Funded by abandoned accounts

Much of the purchases has been funded from abandoned stock shares, savings accounts and small certificates of deposit associated with the thousands of companies from around the U.S. that have incorporated in Delaware. As the incorporating state, Delaware receives funds from those accounts when they are abandoned. It amounts to millions of dollars each year. In the early years of the Open Space Council, much more money came from the so-called escheat funds. But as the economy and state finances tightened over the years, legislators diverted more and more of those funds to other aspects of state operations. Still, the council has received no less than $2 million per year in recent years. Unless the General Assembly yanks those funds from the FY2015 budget being discussed now in Dover, there will be another $2 million available to the Open Space Council for purchases beginning July 1. “We always have our eyes on a list of properties we’re interested in,” said Schroeder. “We can’t identify them, for obvious reasons, but we’re always trying to maximize our dollars to buy the best properties we can.”

One of the last significant purchases in Sussex County came during Schroeder’s last year as a legislator, in 2002. He pushed for purchase of 260.44 acres in Lewes owned previously by University of Delaware adjacent to its College of Earth, Ocean and Environment.
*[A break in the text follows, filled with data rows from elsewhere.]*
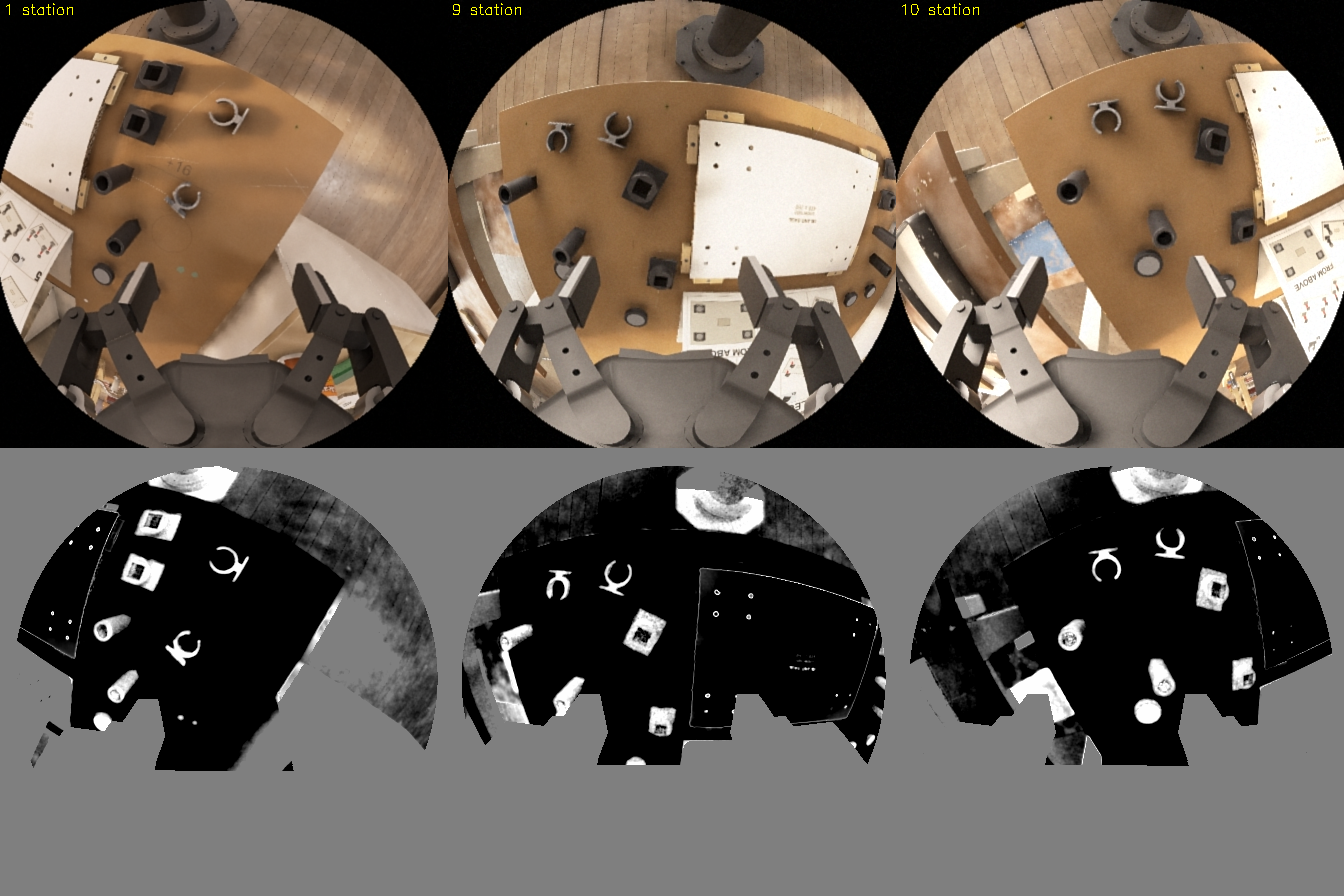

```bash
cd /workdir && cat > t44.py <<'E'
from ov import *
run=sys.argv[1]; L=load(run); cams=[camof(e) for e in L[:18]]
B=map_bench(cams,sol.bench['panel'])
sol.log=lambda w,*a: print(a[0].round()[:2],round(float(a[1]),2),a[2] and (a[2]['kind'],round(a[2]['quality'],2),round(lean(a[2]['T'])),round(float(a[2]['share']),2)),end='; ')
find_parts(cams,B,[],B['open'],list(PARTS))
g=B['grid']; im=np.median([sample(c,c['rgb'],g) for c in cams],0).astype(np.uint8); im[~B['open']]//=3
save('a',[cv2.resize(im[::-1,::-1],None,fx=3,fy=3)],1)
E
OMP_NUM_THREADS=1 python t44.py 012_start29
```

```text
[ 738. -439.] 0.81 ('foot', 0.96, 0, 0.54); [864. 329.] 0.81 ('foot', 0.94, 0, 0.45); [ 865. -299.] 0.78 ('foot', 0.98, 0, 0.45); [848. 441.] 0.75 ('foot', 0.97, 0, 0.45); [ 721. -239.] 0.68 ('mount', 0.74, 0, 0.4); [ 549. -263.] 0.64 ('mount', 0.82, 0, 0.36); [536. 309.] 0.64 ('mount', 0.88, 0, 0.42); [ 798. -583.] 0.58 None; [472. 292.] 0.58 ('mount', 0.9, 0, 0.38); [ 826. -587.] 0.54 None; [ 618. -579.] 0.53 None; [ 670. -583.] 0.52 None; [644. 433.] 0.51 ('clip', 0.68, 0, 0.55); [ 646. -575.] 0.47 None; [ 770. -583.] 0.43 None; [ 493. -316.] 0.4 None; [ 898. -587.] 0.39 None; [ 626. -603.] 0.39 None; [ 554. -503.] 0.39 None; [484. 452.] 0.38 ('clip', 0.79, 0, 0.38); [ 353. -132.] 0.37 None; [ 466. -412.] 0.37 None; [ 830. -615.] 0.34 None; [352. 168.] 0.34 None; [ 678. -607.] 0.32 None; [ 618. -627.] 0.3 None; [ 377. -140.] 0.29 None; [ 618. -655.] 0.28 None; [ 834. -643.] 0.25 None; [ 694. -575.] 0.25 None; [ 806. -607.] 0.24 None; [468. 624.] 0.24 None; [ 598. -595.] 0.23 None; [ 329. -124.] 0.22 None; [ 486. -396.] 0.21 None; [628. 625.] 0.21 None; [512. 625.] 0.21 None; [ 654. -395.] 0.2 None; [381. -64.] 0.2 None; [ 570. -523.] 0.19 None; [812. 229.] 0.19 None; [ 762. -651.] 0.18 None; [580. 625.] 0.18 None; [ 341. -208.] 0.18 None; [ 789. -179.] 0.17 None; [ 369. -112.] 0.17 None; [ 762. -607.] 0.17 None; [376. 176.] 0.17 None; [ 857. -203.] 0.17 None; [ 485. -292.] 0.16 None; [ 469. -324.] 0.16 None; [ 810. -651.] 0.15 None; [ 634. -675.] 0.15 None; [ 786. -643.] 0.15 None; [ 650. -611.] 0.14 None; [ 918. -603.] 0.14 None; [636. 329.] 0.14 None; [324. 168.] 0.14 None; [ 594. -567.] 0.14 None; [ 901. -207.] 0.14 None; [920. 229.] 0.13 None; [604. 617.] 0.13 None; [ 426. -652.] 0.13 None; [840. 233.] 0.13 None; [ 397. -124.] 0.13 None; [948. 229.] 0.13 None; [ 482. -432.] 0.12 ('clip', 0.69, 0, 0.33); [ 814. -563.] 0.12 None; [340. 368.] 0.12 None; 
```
That property came at a price tag of $3.1 million. “I’m a little disappointed in that situation,” said Schroeder. “I would have thought something would have been done with it by now.”

Even as open space land that will never be developed, and which is reverting to nature and all of its beautiful native trees and animals and birds, those 260 acres nonetheless add significantly to the natural landscape of Delaware, as do the other 55,000 acres that have been purchased over the past quarter century.

As the famed architect Frank Lloyd Wright once said, if you want the view you have to buy the view.

Delaware, to its great credit, is doing just that.